A photo depicting a team of 12 female hockey players in corsetted Victorian-era dresses came with very little information about the women pictured
A photo uncovered by staff at the Collingwood Museum depicts a group of 12 women holding wooden hockey sticks in front of Collingwood's pine street rink in the late 1890s.

Local female hockey players have been fighting for their right to play since the birth of the game, but despite all the push back, they never stopped playing.

Melissa Shaw, museum supervisor at the Collingwood Museum, spoke with podcast host Ken Maher about the little-known beginnings of women’s hockey in Collingwood on a recent episode of Stories From Another Day

“Women’s hockey hasn’t always been top of mind at the international, national or even local levels and has taken a backseat — maybe even a space on a roof rack — for more than a century,” said Shaw. 

Women's hockey made its long-awaited debut at the Olympic Winter Games in 1998, however, a photo uncovered in the Collingwood Museum’s collection provides an important piece of evidence that women were playing hockey in Collingwood as early as the late 1890s. 

“The first time I saw the photograph of the Collingwood Ladies Hockey Club, I was immediately hooked,” said Shaw. 

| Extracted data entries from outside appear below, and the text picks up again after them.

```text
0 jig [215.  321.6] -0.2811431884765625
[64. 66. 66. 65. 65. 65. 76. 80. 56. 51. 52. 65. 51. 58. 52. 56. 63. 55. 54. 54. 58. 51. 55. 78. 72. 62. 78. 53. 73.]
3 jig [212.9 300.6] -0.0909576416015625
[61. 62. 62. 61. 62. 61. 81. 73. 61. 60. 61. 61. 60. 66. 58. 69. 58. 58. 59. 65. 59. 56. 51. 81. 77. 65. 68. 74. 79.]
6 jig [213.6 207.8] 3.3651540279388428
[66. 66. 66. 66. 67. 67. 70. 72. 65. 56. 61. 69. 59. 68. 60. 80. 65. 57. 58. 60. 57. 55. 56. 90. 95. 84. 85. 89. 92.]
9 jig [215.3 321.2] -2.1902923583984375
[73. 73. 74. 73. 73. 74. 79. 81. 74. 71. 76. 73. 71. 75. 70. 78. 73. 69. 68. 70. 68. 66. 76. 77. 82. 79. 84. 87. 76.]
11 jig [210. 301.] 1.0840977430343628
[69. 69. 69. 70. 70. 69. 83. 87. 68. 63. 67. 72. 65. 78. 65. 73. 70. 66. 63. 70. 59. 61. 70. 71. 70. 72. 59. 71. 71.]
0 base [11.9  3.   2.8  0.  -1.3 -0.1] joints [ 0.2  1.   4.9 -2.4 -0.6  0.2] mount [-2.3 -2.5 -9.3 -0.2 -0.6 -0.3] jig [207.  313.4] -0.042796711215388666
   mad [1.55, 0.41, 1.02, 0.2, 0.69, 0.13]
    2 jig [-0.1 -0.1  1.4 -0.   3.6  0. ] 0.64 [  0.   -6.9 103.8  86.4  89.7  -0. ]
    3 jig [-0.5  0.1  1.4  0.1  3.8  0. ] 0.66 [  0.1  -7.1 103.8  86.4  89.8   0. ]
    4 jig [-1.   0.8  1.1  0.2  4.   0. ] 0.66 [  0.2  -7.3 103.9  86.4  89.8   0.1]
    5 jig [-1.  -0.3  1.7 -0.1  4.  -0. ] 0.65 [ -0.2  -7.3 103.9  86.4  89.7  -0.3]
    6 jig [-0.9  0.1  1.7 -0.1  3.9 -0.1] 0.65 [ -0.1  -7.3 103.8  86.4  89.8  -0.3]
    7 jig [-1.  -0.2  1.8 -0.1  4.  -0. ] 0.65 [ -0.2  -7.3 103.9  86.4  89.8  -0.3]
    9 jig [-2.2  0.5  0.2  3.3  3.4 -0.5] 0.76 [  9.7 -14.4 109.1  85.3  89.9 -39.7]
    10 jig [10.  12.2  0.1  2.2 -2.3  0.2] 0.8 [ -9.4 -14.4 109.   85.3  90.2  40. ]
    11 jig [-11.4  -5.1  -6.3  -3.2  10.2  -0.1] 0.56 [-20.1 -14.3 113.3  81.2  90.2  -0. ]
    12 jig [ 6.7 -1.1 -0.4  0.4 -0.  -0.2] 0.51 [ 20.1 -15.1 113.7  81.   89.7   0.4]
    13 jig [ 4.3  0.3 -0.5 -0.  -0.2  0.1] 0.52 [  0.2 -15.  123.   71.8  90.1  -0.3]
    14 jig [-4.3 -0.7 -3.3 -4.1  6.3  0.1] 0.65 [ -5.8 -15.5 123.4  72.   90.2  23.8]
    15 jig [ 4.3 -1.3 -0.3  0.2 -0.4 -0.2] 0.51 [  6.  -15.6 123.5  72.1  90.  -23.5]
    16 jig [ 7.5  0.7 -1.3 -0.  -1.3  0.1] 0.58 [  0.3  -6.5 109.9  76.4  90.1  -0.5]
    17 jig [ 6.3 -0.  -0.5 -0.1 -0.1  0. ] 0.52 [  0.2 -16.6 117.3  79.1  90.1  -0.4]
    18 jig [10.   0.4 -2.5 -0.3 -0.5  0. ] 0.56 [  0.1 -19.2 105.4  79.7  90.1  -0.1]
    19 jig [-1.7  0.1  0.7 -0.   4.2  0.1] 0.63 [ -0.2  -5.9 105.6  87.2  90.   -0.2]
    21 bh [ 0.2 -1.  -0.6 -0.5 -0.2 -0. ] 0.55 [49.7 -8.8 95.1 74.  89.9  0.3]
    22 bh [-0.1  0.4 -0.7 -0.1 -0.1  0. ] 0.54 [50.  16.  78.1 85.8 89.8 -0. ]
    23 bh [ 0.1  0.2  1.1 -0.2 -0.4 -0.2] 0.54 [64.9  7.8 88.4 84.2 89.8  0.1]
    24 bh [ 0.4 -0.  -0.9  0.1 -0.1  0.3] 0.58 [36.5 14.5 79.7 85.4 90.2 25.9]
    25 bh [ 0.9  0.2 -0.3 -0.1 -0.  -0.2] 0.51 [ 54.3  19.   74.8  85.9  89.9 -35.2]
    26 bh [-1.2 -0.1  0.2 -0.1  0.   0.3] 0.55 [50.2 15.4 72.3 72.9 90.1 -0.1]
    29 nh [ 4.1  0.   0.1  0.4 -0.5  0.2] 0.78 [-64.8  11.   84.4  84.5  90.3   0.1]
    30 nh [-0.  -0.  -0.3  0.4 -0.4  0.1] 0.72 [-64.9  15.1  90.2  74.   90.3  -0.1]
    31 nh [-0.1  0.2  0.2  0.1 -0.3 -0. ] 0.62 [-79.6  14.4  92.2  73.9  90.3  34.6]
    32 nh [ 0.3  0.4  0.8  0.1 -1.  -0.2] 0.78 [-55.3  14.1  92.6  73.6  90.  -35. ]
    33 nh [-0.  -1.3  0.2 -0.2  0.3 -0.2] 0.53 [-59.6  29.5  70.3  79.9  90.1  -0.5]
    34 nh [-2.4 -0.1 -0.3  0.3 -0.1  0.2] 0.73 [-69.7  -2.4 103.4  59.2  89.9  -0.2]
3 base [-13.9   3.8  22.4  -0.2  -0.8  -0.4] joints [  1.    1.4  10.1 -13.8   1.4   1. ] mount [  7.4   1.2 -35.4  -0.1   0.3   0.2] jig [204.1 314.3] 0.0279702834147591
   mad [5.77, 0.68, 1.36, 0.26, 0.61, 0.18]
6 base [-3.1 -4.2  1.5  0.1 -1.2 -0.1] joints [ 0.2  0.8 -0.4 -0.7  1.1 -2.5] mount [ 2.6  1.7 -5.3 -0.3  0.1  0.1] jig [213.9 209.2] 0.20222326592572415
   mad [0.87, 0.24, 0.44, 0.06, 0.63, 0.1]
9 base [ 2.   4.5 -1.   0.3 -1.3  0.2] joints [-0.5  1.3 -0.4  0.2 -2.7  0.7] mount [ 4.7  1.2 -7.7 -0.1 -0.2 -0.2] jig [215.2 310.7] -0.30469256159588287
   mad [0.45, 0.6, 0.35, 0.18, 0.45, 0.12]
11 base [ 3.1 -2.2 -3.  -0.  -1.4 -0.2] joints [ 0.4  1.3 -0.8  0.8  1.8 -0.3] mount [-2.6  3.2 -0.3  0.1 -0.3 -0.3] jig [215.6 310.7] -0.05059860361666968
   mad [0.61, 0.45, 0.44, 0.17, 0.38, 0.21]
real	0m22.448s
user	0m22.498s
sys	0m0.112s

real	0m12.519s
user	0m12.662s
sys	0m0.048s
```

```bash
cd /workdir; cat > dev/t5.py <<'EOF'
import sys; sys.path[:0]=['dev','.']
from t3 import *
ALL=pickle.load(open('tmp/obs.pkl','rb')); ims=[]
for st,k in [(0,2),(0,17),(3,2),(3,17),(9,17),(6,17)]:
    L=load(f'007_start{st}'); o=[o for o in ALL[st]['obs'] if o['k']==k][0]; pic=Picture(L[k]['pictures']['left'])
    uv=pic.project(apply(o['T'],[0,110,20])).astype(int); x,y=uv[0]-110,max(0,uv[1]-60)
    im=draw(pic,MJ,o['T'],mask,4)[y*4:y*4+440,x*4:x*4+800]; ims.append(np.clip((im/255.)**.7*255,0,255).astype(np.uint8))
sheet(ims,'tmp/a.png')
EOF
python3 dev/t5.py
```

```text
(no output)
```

The photo depicts a group of 12 unnamed women in dresses holding wooden hockey sticks in front of Collingwood's pine street rink between 1898 and 1899. And not the loose-fitting dresses of the 1920s, Shaw noted, but Victorian Era, tight-fitting dresses — with corsets and all. 

“These women must have been superheroes of their time,” said Shaw. “And certainly, they retain this status in the eyes of museum staff.”

The first-ever recorded instance of women playing hockey in Canada was on February 11, 1891, when a reporter for The Ottawa Citizen caught a glimpse of a women’s hockey game. 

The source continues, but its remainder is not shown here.